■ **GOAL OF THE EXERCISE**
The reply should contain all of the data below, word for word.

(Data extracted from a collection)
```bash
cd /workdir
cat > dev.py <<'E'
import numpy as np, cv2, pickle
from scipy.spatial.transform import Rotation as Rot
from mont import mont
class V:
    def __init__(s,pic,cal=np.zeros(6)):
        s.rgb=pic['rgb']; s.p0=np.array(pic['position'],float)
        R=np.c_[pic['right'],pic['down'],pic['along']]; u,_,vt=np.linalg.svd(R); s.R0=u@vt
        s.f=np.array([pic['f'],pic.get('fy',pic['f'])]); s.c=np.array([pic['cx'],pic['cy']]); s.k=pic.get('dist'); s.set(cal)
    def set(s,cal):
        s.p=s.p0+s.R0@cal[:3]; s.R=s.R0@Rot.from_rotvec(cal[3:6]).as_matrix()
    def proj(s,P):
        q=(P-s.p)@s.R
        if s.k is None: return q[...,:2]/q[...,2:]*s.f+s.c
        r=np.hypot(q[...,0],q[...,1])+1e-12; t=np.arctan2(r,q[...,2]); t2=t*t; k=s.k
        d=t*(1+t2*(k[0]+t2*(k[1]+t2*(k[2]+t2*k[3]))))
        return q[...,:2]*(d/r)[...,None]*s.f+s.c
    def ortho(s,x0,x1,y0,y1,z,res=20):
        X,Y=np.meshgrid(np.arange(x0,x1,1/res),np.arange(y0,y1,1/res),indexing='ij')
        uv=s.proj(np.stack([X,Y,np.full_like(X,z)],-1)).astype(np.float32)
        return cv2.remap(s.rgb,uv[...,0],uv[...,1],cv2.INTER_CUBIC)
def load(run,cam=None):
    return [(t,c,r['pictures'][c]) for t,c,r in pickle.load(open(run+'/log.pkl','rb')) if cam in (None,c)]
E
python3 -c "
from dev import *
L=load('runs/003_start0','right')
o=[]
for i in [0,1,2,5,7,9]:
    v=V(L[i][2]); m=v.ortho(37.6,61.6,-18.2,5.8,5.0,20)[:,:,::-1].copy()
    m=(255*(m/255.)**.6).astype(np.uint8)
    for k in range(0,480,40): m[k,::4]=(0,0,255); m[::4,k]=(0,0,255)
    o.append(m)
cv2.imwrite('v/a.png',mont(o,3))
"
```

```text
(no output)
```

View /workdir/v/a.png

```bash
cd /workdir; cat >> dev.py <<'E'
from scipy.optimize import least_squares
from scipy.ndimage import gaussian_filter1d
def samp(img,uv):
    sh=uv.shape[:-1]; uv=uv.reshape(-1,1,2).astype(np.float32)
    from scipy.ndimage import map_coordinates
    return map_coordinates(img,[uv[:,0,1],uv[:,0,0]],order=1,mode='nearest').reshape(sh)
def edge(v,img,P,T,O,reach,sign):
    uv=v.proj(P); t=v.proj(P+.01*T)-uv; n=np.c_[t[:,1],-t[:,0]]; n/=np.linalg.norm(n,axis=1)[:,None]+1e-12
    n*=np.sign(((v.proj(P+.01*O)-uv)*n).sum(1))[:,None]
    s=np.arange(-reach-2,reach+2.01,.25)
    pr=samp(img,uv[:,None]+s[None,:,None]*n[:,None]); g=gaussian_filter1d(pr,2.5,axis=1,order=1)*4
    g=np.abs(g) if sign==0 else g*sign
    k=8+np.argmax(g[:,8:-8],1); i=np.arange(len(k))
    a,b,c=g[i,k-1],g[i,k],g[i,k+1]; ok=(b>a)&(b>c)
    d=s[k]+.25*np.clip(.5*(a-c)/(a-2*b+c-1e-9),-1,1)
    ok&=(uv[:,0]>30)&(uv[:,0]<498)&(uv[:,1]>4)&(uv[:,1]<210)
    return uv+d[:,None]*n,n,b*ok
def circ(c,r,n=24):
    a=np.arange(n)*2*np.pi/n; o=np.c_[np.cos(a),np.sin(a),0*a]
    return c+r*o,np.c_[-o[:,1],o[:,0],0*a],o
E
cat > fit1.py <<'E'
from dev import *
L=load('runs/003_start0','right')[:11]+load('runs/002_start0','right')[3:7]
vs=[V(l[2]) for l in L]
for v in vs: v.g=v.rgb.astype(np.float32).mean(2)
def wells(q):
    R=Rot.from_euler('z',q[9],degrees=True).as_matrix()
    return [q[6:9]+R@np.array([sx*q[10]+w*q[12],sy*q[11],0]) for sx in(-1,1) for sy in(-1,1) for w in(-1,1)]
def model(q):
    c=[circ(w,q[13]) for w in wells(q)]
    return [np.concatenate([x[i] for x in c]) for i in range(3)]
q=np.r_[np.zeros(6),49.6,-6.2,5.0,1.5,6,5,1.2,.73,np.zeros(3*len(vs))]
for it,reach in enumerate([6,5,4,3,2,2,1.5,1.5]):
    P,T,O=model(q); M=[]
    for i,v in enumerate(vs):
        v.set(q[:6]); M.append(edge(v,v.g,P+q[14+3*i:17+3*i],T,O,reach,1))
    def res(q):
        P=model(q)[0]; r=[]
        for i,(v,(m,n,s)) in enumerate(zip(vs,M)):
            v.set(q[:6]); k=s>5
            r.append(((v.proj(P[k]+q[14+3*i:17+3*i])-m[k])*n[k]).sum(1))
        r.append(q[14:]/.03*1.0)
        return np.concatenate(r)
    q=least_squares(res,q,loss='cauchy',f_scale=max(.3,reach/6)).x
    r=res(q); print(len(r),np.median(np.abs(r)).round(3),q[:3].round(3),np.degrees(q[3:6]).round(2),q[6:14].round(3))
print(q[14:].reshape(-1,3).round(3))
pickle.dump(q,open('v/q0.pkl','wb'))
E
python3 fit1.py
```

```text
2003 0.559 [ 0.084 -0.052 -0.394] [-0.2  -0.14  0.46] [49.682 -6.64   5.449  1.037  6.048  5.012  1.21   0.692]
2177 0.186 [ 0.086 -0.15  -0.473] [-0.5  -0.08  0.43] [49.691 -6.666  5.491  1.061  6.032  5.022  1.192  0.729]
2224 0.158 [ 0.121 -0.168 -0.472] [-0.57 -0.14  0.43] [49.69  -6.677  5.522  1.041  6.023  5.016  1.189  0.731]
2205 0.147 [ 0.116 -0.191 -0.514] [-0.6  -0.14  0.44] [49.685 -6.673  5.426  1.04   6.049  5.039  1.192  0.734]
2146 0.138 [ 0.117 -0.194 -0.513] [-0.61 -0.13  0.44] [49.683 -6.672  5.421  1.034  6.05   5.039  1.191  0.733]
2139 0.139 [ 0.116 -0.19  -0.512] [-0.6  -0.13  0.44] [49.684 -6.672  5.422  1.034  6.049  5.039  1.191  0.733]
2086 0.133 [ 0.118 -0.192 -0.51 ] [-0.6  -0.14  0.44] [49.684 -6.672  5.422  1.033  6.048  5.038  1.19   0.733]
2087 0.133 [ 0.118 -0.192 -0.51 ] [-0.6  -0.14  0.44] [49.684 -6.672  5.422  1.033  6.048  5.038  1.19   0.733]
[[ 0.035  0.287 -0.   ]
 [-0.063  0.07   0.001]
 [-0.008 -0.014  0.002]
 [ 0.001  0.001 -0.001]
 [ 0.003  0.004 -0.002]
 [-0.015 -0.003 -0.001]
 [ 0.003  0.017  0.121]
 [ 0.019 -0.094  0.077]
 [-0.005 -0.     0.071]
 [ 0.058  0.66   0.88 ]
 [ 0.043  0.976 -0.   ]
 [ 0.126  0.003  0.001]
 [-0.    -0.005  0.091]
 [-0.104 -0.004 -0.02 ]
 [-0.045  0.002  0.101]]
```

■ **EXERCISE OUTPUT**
```bash
cd /workdir
cat > dev.py <<'E'
import numpy as np, cv2, pickle
from scipy.spatial.transform import Rotation as Rot
from mont import mont
class V:
    def __init__(s,pic,cal=np.zeros(6)):
        s.rgb=pic['rgb']; s.p0=np.array(pic['position'],float)
        R=np.c_[pic['right'],pic['down'],pic['along']]; u,_,vt=np.linalg.svd(R); s.R0=u@vt
        s.f=np.array([pic['f'],pic.get('fy',pic['f'])]); s.c=np.array([pic['cx'],pic['cy']]); s.k=pic.get('dist'); s.set(cal)
    def set(s,cal):
        s.p=s.p0+s.R0@cal[:3]; s.R=s.R0@Rot.from_rotvec(cal[3:6]).as_matrix()
    def proj(s,P):
        q=(P-s.p)@s.R
        if s.k is None: return q[...,:2]/q[...,2:]*s.f+s.c
        r=np.hypot(q[...,0],q[...,1])+1e-12; t=np.arctan2(r,q[...,2]); t2=t*t; k=s.k
        d=t*(1+t2*(k[0]+t2*(k[1]+t2*(k[2]+t2*k[3]))))
        return q[...,:2]*(d/r)[...,None]*s.f+s.c
    def ortho(s,x0,x1,y0,y1,z,res=20):
        X,Y=np.meshgrid(np.arange(x0,x1,1/res),np.arange(y0,y1,1/res),indexing='ij')
        uv=s.proj(np.stack([X,Y,np.full_like(X,z)],-1)).astype(np.float32)
        return cv2.remap(s.rgb,uv[...,0],uv[...,1],cv2.INTER_CUBIC)
def load(run,cam=None):
    return [(t,c,r['pictures'][c]) for t,c,r in pickle.load(open(run+'/log.pkl','rb')) if cam in (None,c)]
E
python3 -c "
from dev import *
L=load('runs/003_start0','right')
o=[]
for i in [0,1,2,5,7,9]:
    v=V(L[i][2]); m=v.ortho(37.6,61.6,-18.2,5.8,5.0,20)[:,:,::-1].copy()
    m=(255*(m/255.)**.6).astype(np.uint8)
    for k in range(0,480,40): m[k,::4]=(0,0,255); m[::4,k]=(0,0,255)
    o.append(m)
cv2.imwrite('v/a.png',mont(o,3))
"
```

```text
(no output)
```

View /workdir/v/a.png

```bash
cd /workdir; cat >> dev.py <<'E'
from scipy.optimize import least_squares
from scipy.ndimage import gaussian_filter1d
def samp(img,uv):
    sh=uv.shape[:-1]; uv=uv.reshape(-1,1,2).astype(np.float32)
    from scipy.ndimage import map_coordinates
    return map_coordinates(img,[uv[:,0,1],uv[:,0,0]],order=1,mode='nearest').reshape(sh)
def edge(v,img,P,T,O,reach,sign):
    uv=v.proj(P); t=v.proj(P+.01*T)-uv; n=np.c_[t[:,1],-t[:,0]]; n/=np.linalg.norm(n,axis=1)[:,None]+1e-12
    n*=np.sign(((v.proj(P+.01*O)-uv)*n).sum(1))[:,None]
    s=np.arange(-reach-2,reach+2.01,.25)
    pr=samp(img,uv[:,None]+s[None,:,None]*n[:,None]); g=gaussian_filter1d(pr,2.5,axis=1,order=1)*4
    g=np.abs(g) if sign==0 else g*sign
    k=8+np.argmax(g[:,8:-8],1); i=np.arange(len(k))
    a,b,c=g[i,k-1],g[i,k],g[i,k+1]; ok=(b>a)&(b>c)
    d=s[k]+.25*np.clip(.5*(a-c)/(a-2*b+c-1e-9),-1,1)
    ok&=(uv[:,0]>30)&(uv[:,0]<498)&(uv[:,1]>4)&(uv[:,1]<210)
    return uv+d[:,None]*n,n,b*ok
def circ(c,r,n=24):
    a=np.arange(n)*2*np.pi/n; o=np.c_[np.cos(a),np.sin(a),0*a]
    return c+r*o,np.c_[-o[:,1],o[:,0],0*a],o
E
cat > fit1.py <<'E'
from dev import *
L=load('runs/003_start0','right')[:11]+load('runs/002_start0','right')[3:7]
vs=[V(l[2]) for l in L]
for v in vs: v.g=v.rgb.astype(np.float32).mean(2)
def wells(q):
    R=Rot.from_euler('z',q[9],degrees=True).as_matrix()
    return [q[6:9]+R@np.array([sx*q[10]+w*q[12],sy*q[11],0]) for sx in(-1,1) for sy in(-1,1) for w in(-1,1)]
def model(q):
    c=[circ(w,q[13]) for w in wells(q)]
    return [np.concatenate([x[i] for x in c]) for i in range(3)]
q=np.r_[np.zeros(6),49.6,-6.2,5.0,1.5,6,5,1.2,.73,np.zeros(3*len(vs))]
for it,reach in enumerate([6,5,4,3,2,2,1.5,1.5]):
    P,T,O=model(q); M=[]
    for i,v in enumerate(vs):
        v.set(q[:6]); M.append(edge(v,v.g,P+q[14+3*i:17+3*i],T,O,reach,1))
    def res(q):
        P=model(q)[0]; r=[]
        for i,(v,(m,n,s)) in enumerate(zip(vs,M)):
            v.set(q[:6]); k=s>5
            r.append(((v.proj(P[k]+q[14+3*i:17+3*i])-m[k])*n[k]).sum(1))
        r.append(q[14:]/.03*1.0)
        return np.concatenate(r)
    q=least_squares(res,q,loss='cauchy',f_scale=max(.3,reach/6)).x
    r=res(q); print(len(r),np.median(np.abs(r)).round(3),q[:3].round(3),np.degrees(q[3:6]).round(2),q[6:14].round(3))
print(q[14:].reshape(-1,3).round(3))
pickle.dump(q,open('v/q0.pkl','wb'))
E
python3 fit1.py
```

```text
2003 0.559 [ 0.084 -0.052 -0.394] [-0.2  -0.14  0.46] [49.682 -6.64   5.449  1.037  6.048  5.012  1.21   0.692]
2177 0.186 [ 0.086 -0.15  -0.473] [-0.5  -0.08  0.43] [49.691 -6.666  5.491  1.061  6.032  5.022  1.192  0.729]
2224 0.158 [ 0.121 -0.168 -0.472] [-0.57 -0.14  0.43] [49.69  -6.677  5.522  1.041  6.023  5.016  1.189  0.731]
2205 0.147 [ 0.116 -0.191 -0.514] [-0.6  -0.14  0.44] [49.685 -6.673  5.426  1.04   6.049  5.039  1.192  0.734]
2146 0.138 [ 0.117 -0.194 -0.513] [-0.61 -0.13  0.44] [49.683 -6.672  5.421  1.034  6.05   5.039  1.191  0.733]
2139 0.139 [ 0.116 -0.19  -0.512] [-0.6  -0.13  0.44] [49.684 -6.672  5.422  1.034  6.049  5.039  1.191  0.733]
2086 0.133 [ 0.118 -0.192 -0.51 ] [-0.6  -0.14  0.44] [49.684 -6.672  5.422  1.033  6.048  5.038  1.19   0.733]
2087 0.133 [ 0.118 -0.192 -0.51 ] [-0.6  -0.14  0.44] [49.684 -6.672  5.422  1.033  6.048  5.038  1.19   0.733]
[[ 0.035  0.287 -0.   ]
 [-0.063  0.07   0.001]
 [-0.008 -0.014  0.002]
 [ 0.001  0.001 -0.001]
 [ 0.003  0.004 -0.002]
 [-0.015 -0.003 -0.001]
 [ 0.003  0.017  0.121]
 [ 0.019 -0.094  0.077]
 [-0.005 -0.     0.071]
 [ 0.058  0.66   0.88 ]
 [ 0.043  0.976 -0.   ]
 [ 0.126  0.003  0.001]
 [-0.    -0.005  0.091]
 [-0.104 -0.004 -0.02 ]
 [-0.045  0.002  0.101]]
```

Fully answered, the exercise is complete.